Need for holistic view
Mira asks why these campaigns don't talk about gender violence that women are subject to throughout their lives: a girl child is given less to eat; she is denied medical care and education; she later suffers domestic violence and is tortured for both dowry and failure to produce a male child, or just a child. "The imbalanced sex ratio is a manifestation of the little value we have for women and the dehumanisation of society," says Mira. Let's look at the women who go in for sex selection. Poor women, under pressure from the two-child family norm, prefer to have two boys instead of two girls. Women from privileged backgrounds, who want to mother only one child, again opt for a boy.
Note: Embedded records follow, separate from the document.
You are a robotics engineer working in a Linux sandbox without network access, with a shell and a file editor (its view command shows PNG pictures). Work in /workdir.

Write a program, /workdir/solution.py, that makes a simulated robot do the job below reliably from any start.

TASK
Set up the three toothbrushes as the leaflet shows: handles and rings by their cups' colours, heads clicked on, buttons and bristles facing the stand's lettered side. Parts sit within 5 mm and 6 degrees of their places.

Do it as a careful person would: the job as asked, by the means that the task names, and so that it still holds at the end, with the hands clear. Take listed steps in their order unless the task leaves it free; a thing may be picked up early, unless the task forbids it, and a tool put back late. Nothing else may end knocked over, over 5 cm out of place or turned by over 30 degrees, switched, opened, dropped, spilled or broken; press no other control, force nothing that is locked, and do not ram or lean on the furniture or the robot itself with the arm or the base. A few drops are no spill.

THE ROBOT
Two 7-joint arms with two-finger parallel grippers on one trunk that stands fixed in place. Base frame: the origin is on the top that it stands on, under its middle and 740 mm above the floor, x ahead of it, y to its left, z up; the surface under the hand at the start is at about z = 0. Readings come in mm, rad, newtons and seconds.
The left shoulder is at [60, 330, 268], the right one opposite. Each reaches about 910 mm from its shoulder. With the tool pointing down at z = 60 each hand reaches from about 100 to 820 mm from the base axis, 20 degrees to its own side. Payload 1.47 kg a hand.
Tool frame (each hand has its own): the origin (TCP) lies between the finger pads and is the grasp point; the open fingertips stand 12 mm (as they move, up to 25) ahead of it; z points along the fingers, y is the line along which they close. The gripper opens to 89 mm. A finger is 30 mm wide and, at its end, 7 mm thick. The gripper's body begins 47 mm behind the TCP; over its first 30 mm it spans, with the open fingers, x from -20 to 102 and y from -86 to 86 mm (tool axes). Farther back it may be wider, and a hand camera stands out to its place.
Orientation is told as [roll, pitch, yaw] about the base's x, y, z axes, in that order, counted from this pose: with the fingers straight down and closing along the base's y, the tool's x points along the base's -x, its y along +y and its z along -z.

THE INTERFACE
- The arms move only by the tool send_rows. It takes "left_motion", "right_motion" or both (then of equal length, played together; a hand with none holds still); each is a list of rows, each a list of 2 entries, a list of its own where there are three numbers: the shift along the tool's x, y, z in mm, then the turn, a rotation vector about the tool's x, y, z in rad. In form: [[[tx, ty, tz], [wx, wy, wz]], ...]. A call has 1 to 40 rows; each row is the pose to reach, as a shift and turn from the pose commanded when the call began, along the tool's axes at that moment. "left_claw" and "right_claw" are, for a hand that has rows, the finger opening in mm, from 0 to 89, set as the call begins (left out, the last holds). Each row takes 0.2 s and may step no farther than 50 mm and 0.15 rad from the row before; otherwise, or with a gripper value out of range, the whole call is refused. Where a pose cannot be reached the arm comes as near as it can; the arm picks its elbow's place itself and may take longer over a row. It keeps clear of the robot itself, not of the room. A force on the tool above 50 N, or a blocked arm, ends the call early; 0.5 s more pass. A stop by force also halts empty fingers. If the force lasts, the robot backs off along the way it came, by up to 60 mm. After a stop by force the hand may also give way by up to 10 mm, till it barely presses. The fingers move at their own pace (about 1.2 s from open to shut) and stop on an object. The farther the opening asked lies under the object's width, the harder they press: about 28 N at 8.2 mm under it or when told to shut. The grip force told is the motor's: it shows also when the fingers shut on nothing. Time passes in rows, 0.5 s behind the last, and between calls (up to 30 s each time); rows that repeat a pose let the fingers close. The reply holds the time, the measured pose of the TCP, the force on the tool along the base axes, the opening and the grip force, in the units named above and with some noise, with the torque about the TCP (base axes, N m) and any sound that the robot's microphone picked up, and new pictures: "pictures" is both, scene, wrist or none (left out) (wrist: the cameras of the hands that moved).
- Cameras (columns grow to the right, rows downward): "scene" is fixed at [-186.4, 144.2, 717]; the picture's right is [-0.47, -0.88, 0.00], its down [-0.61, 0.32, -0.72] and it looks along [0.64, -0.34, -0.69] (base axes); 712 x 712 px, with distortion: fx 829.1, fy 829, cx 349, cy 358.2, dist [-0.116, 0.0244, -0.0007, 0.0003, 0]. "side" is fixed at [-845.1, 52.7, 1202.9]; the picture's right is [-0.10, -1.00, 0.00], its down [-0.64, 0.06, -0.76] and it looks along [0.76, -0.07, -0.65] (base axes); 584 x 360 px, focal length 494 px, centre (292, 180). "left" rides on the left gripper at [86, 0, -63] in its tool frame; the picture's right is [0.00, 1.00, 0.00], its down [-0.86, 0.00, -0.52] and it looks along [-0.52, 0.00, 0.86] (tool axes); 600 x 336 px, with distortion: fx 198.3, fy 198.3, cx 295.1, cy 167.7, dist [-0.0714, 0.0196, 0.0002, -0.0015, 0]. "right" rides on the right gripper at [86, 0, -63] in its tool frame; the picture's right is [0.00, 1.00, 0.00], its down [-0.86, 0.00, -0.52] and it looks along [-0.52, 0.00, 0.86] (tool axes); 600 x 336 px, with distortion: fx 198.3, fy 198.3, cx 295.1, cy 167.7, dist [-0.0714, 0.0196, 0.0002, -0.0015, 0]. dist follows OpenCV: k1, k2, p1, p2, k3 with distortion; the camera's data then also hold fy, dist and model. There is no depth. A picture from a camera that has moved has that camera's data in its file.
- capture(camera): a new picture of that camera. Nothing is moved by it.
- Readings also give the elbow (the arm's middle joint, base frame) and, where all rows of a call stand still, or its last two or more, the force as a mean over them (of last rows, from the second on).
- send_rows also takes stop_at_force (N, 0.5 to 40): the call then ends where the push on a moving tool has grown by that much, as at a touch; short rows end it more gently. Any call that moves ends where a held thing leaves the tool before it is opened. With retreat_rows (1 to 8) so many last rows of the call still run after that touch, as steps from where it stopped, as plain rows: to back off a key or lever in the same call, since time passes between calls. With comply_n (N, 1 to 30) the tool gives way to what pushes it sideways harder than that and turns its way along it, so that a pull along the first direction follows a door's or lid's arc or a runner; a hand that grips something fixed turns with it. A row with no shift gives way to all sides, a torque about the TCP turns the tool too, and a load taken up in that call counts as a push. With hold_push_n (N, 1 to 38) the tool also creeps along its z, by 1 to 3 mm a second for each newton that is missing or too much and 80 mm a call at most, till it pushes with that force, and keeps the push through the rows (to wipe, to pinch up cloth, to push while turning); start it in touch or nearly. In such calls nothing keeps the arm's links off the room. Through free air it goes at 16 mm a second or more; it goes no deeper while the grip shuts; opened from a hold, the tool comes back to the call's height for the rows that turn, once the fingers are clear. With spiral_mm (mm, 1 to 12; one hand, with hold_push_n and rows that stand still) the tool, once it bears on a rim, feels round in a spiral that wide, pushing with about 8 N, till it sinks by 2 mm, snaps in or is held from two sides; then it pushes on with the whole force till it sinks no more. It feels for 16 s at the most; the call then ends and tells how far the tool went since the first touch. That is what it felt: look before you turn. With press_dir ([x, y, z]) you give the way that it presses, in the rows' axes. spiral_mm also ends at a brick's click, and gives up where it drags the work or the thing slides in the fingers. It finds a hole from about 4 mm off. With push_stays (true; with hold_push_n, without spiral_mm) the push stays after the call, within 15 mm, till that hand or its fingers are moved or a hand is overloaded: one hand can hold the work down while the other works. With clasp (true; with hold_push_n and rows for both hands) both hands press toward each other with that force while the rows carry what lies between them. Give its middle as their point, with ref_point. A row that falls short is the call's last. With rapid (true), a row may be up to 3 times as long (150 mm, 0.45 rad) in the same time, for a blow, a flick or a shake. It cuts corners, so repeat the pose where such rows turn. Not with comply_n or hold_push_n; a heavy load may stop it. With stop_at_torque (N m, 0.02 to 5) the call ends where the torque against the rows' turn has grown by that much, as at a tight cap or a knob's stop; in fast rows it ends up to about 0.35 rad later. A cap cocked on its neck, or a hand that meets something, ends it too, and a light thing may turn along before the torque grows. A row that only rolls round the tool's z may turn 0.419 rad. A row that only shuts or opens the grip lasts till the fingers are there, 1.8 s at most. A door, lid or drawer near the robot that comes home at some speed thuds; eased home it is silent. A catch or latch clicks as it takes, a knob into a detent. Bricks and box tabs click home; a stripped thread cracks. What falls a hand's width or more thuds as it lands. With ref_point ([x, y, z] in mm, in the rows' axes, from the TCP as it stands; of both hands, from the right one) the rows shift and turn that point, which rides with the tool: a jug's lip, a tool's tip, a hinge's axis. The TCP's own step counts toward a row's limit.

Of course, many women poor or privileged do so to escape torture from in-laws or husbands. "There is a greater need to seriously campaign on how to value women not just express it in the media but also show at the school level, inside homes etc," declares Mira. "We need to communicate what would be the social, cultural and economic implications of this kind of violence. "We have to show how women should be cared for how daughters should be encouraged to be independent... Only then the issue of declining sex ratio will be addressed." Even the ads, a development communication expert says, instead of often graphically depicting foeticide or talking about it, could target senior members in the family who actually influence sex preferences. Maybe we could have ads that talk about sex determination but also mention that abortion is legal? Maybe, a nurse asking for laddoos when a girl is born?